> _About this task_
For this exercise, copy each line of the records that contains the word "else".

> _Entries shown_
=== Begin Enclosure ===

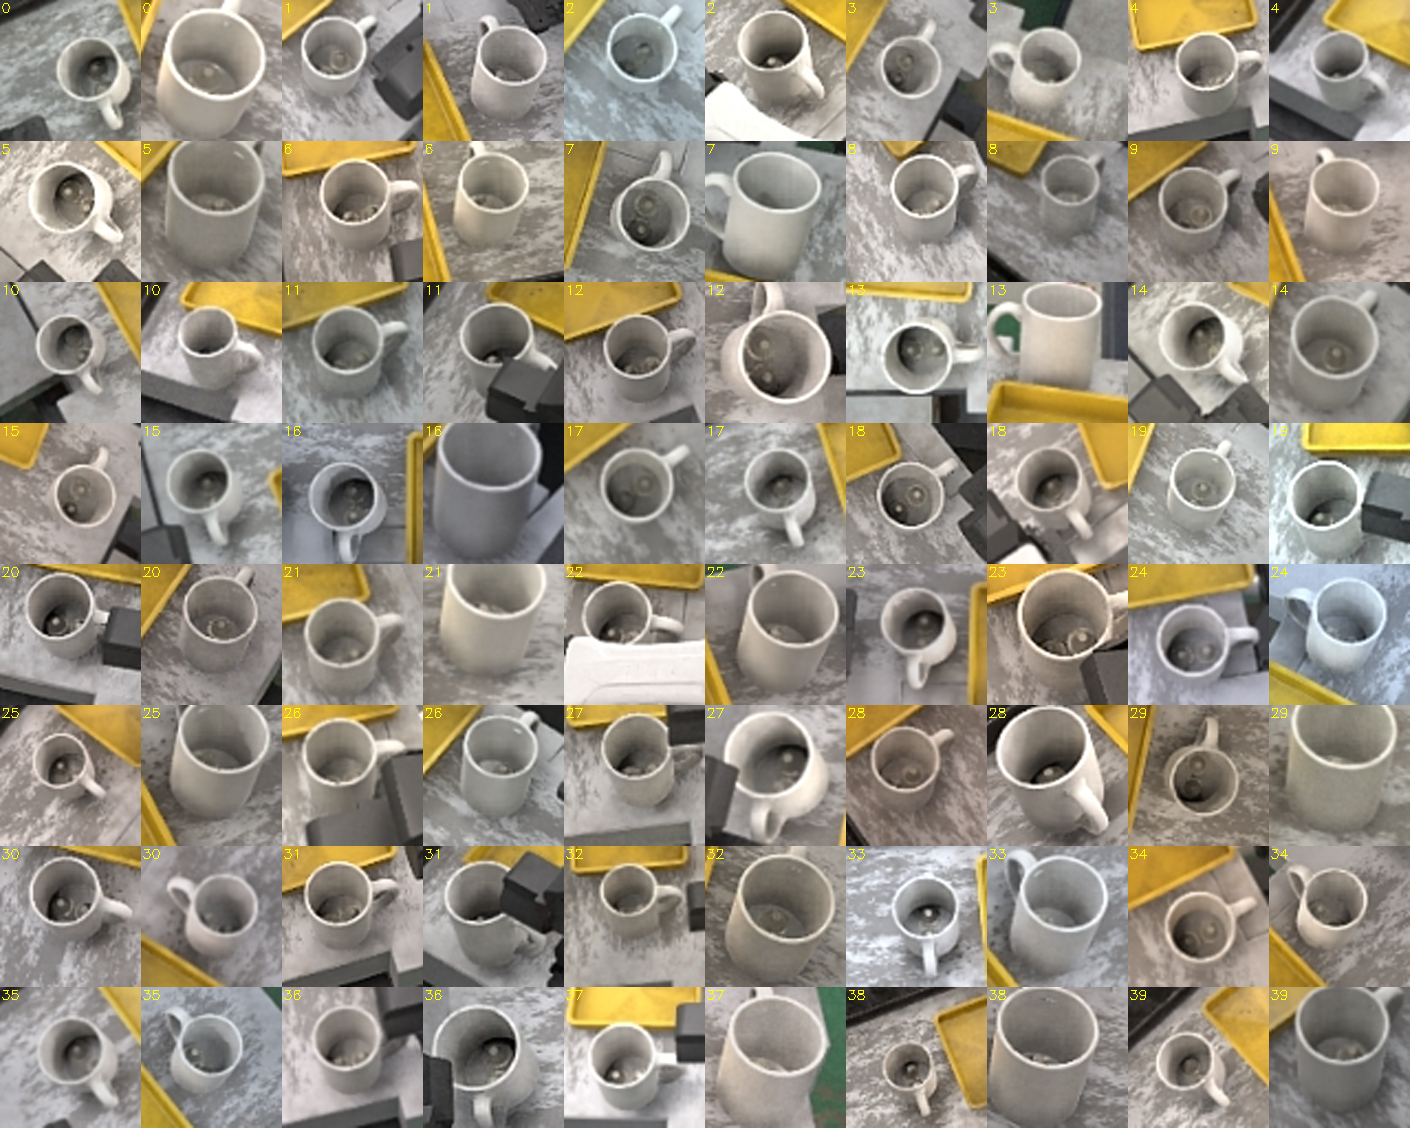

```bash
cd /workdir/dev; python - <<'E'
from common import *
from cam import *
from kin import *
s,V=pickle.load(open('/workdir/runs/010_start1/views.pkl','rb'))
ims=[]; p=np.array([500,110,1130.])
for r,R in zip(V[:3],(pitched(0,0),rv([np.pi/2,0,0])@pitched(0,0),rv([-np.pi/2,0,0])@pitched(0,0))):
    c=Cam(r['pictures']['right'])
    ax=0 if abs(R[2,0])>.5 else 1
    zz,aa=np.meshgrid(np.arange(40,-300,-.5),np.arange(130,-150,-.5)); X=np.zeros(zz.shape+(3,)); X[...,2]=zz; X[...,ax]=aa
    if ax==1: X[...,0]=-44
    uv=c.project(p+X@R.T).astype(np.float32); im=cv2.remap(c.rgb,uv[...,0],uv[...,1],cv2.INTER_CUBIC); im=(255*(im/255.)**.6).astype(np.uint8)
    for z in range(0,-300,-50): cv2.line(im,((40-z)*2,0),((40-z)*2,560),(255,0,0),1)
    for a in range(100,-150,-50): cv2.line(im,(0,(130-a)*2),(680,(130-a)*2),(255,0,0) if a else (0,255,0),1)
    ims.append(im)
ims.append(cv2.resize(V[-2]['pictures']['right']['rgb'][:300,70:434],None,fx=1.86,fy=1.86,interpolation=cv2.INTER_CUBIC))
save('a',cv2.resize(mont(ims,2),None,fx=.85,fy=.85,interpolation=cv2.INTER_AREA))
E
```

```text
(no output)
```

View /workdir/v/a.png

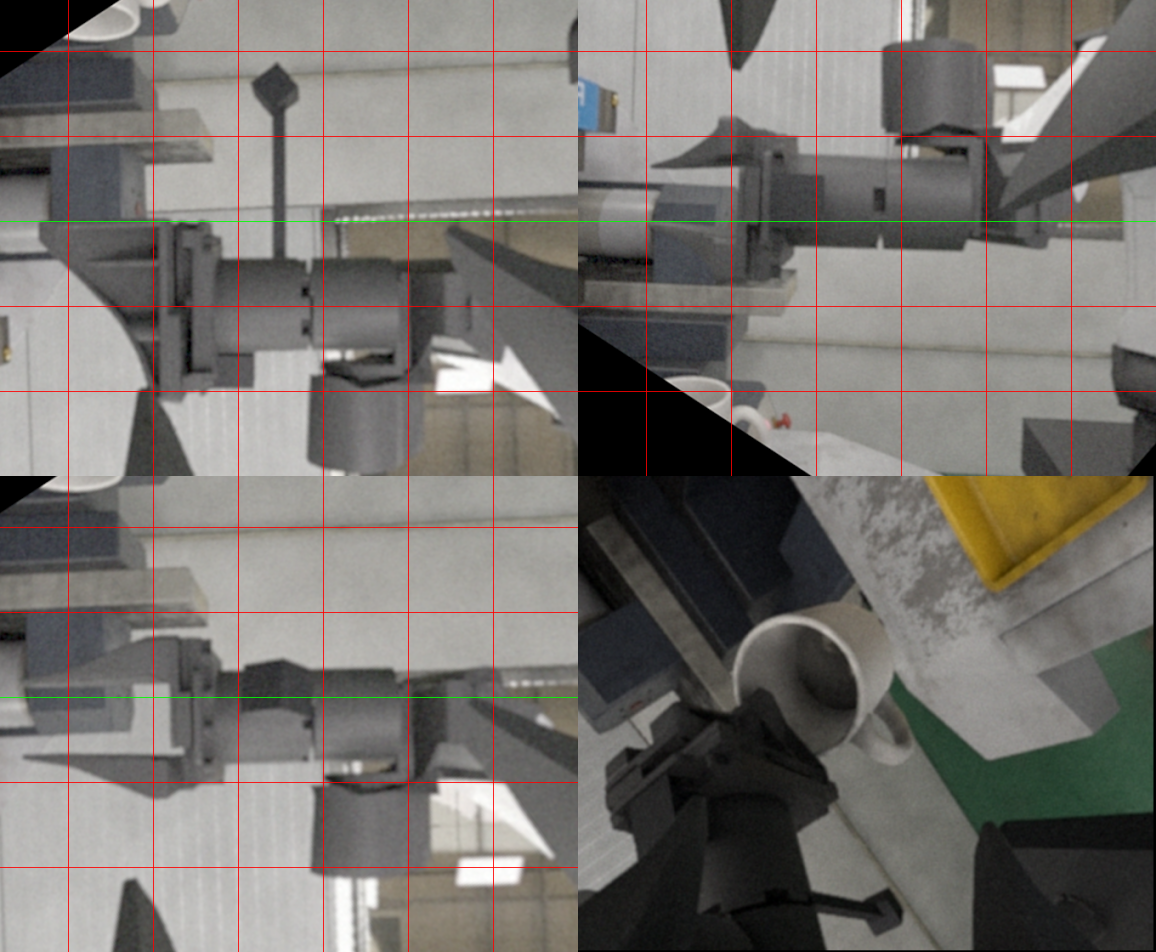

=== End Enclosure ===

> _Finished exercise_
    ax=0 if abs(R[2,0])>.5 else 1
    for a in range(100,-150,-50): cv2.line(im,(0,(130-a)*2),(680,(130-a)*2),(255,0,0) if a else (0,255,0),1)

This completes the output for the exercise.